Strategi ini ternyata berhasil. Ibu yang tadinya menggantungkan niatnya untuk kembali memeluk Islam pun merasa dihargai dan tidak dipermalukan. Ia dengan ikhlas mengucapkan syahadat dan kembali menjadi seorang Muslimah. Tidak hanya itu, setelah peristiwa tersebut, ia menjadi aktif dalam kegiatan keagamaan, sering membantu jika ada acara-acara di masjid atau lingkungan.
Hikmah dan Pelajaran Dakwah
Dari kisah ini, kita bisa memetik beberapa pelajaran penting:
1. Dakwah Memerlukan Hikmah, Tidak Sekadar Dalil
Dalam situasi tertentu, memahami konteks sosial dan psikologis masyarakat jauh lebih penting daripada sekadar menegakkan hukum secara tekstual. Seorang dai harus tahu kapan menyampaikan, kapan menahan diri, dan kapan mencari celah agar dakwah bisa diterima.
2. Musyawarah adalah Jalan Kebaikan
Ustadz Hasan tidak bertindak sendiri. Ia mengajak tokoh masyarakat berdiskusi, menunjukkan bahwa dalam Islam, pemecahan masalah sosial sebaiknya dilakukan secara kolektif agar keputusan yang diambil membawa maslahat luas.

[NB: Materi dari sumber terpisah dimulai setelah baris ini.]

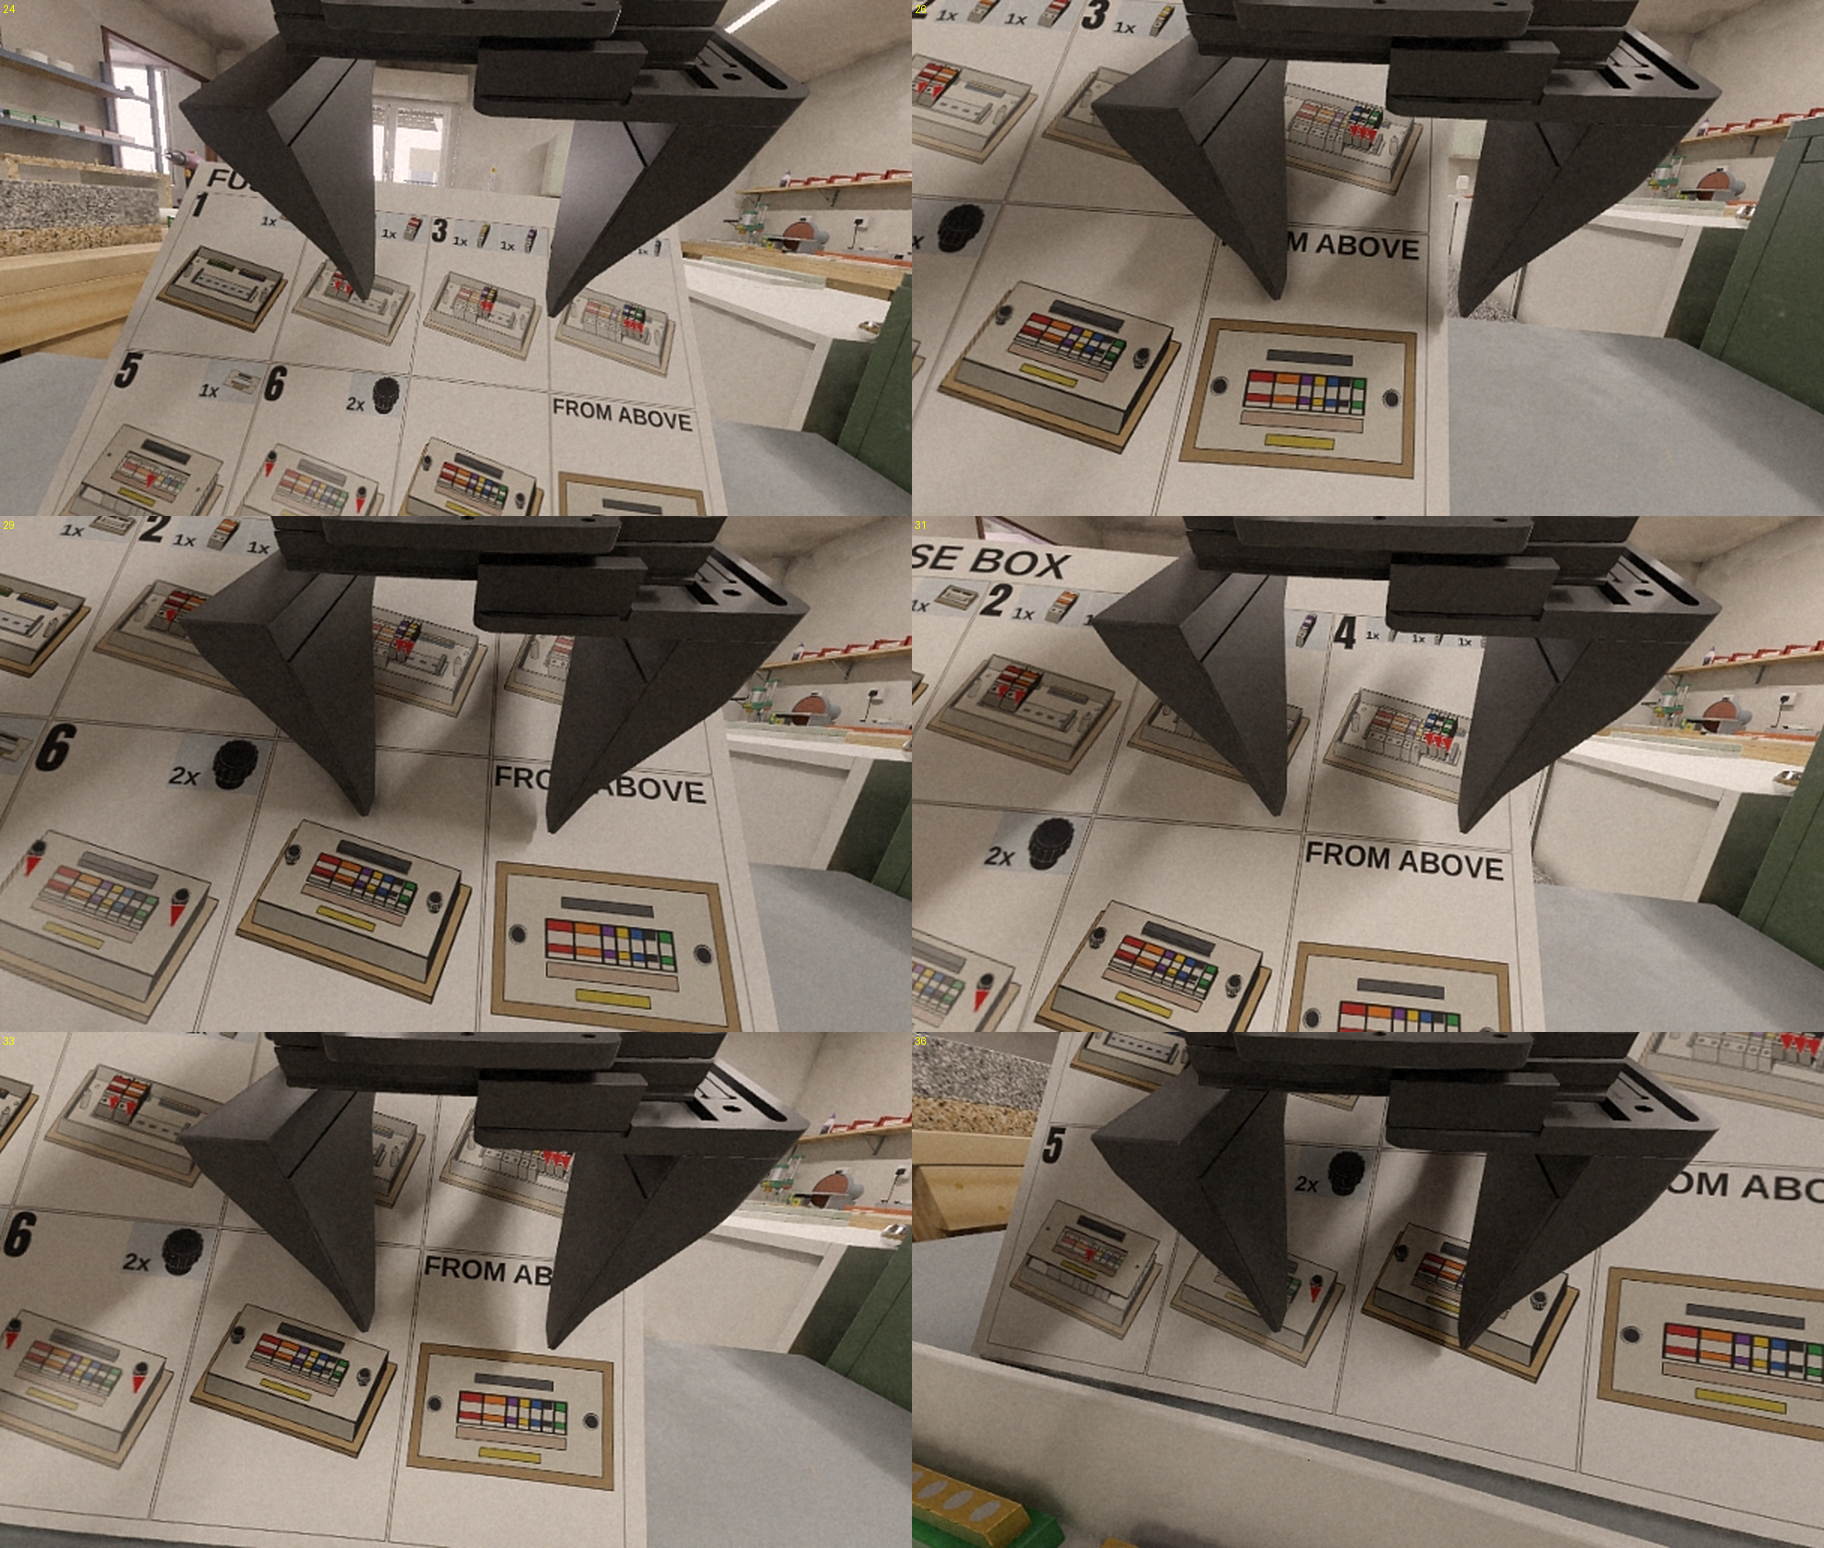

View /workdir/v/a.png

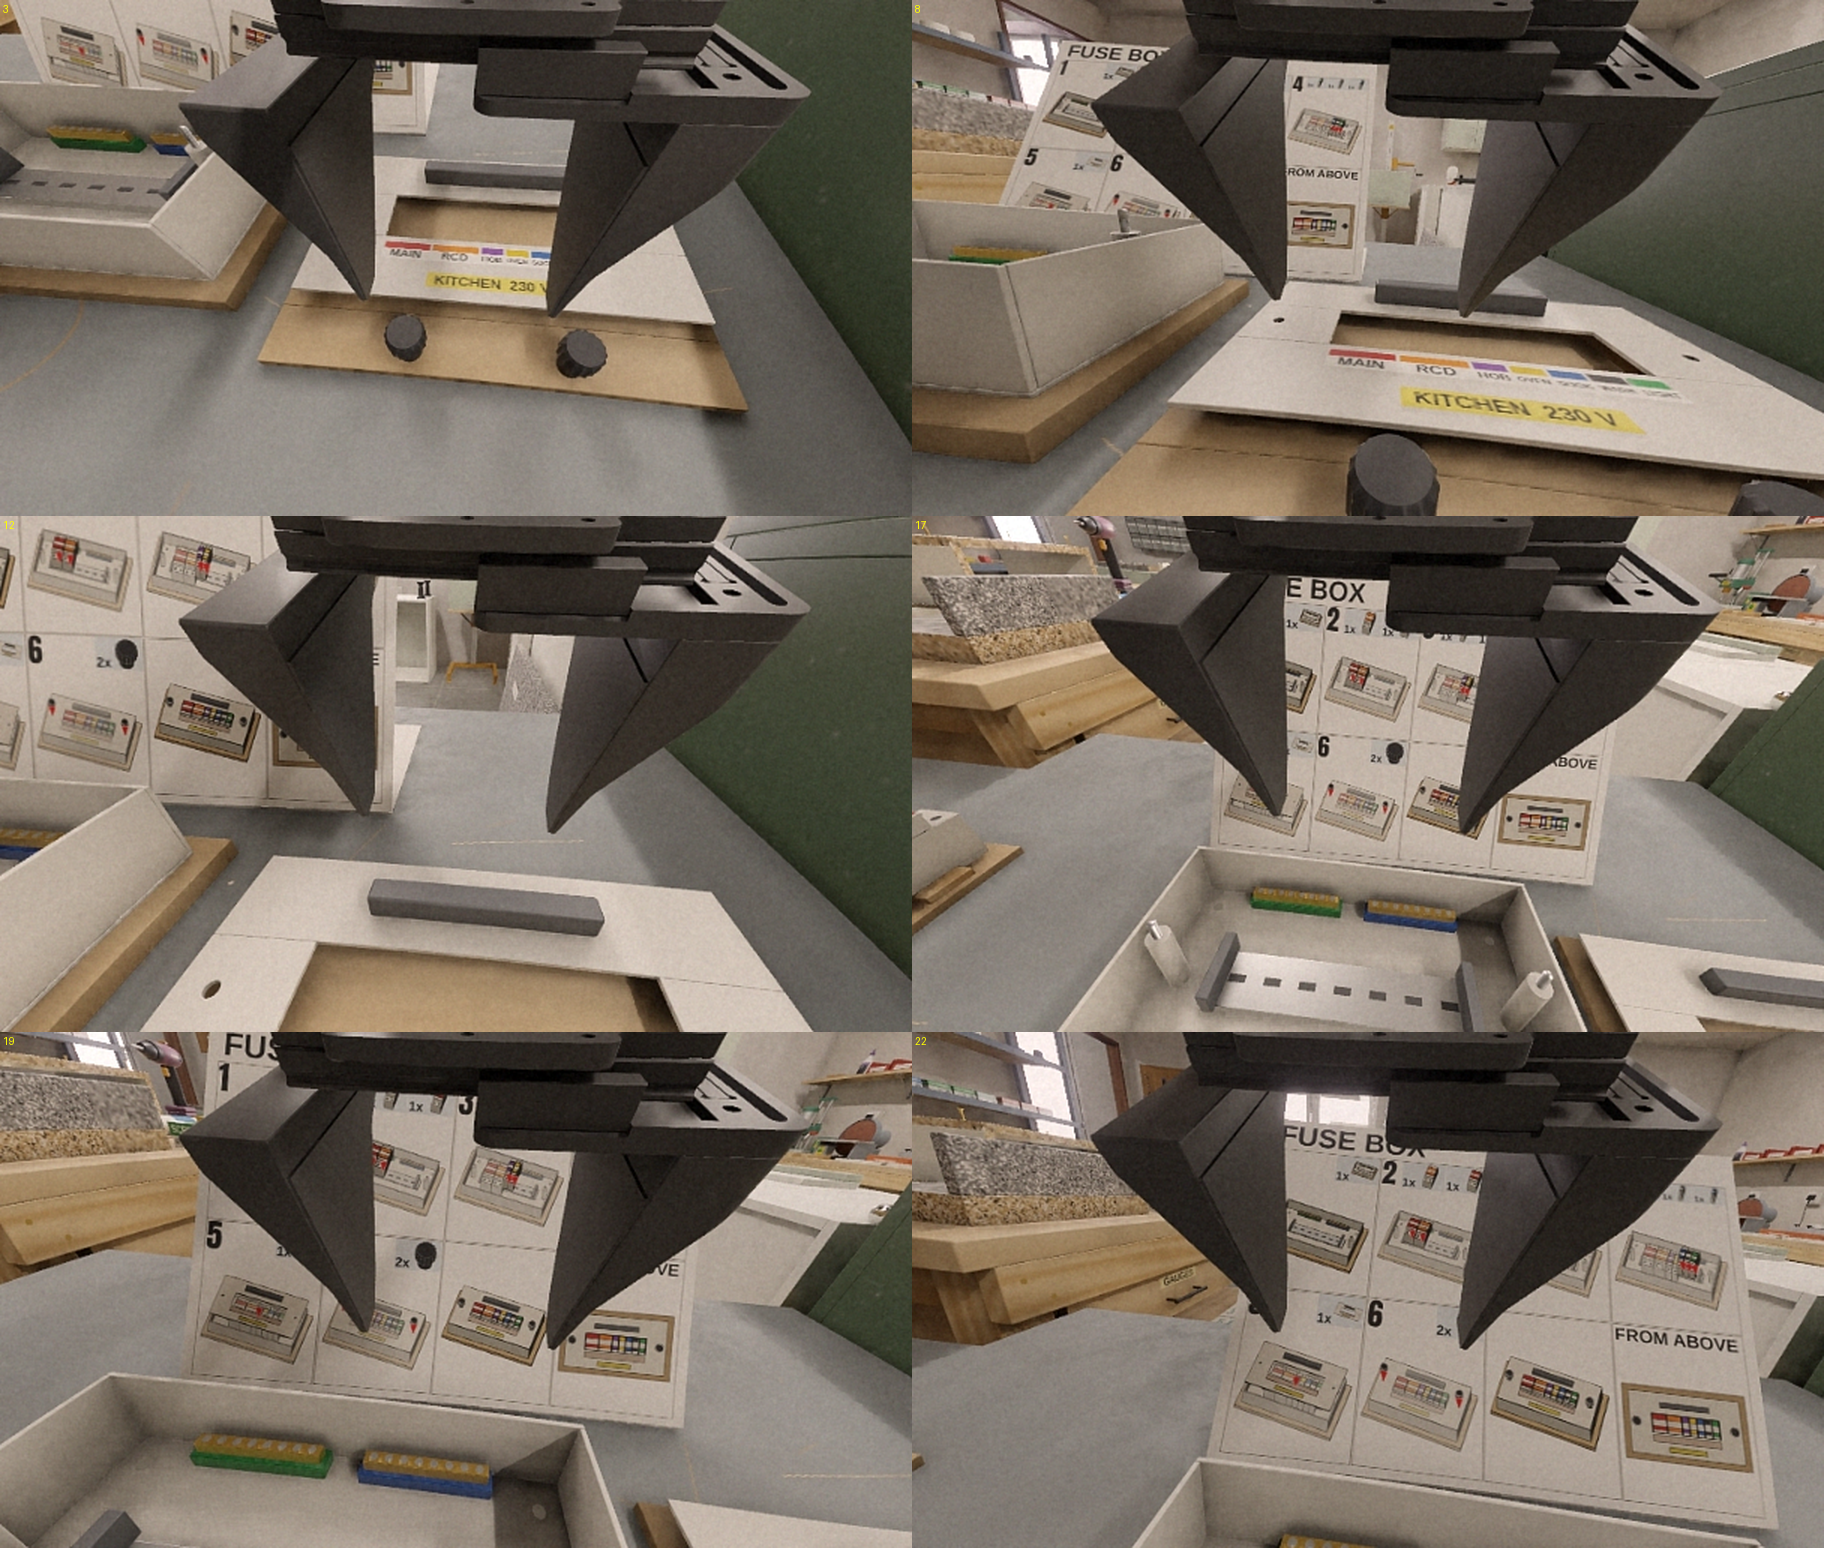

3. Jangan Menghakimi Masa Lalu Orang
Ibu tersebut pernah keluar dari Islam. Namun ia memiliki niat kembali. Tugas dai bukan menghakimi masa lalu seseorang, tetapi membimbingnya kembali ke jalan yang lurus. Dalam Islam, pintu taubat selalu terbuka.
4. Menjaga Akidah Tanpa Menyakiti Hati
Meski tidak menyalati jenazah non-Muslim, Ustadz Hasan tidak menyampaikan penolakan dengan cara kasar. Ia tetap menjaga adab, memilih kata yang lembut, dan mencari solusi alternatif yang tetap dalam koridor syariat.
Dakwah Adalah Seni Menyentuh Hati
Kisah ini bukan semata tentang shalat jenazah, tetapi tentang kecerdasan emosional dan spiritual dalam menyampaikan dakwah. Banyak orang bisa menyampaikan ceramah, tapi tidak semua bisa menaklukkan hati. Itulah bedanya antara ilmu dan hikmah. Ilmu tanpa hikmah bisa menjadi keras. Tapi hikmah dengan ilmu akan membuahkan hidayah.
Semoga kita bisa meneladani semangat dan kebijaksanaan Ustadz Hasan, dan menjadikan kisah ini sebagai inspirasi dalam bermuamalah dengan masyarakat luas—terutama di tengah keberagaman agama dan budaya. Karena pada akhirnya, Islam datang bukan untuk menghukum, tetapi membawa rahmat bagi seluruh alam.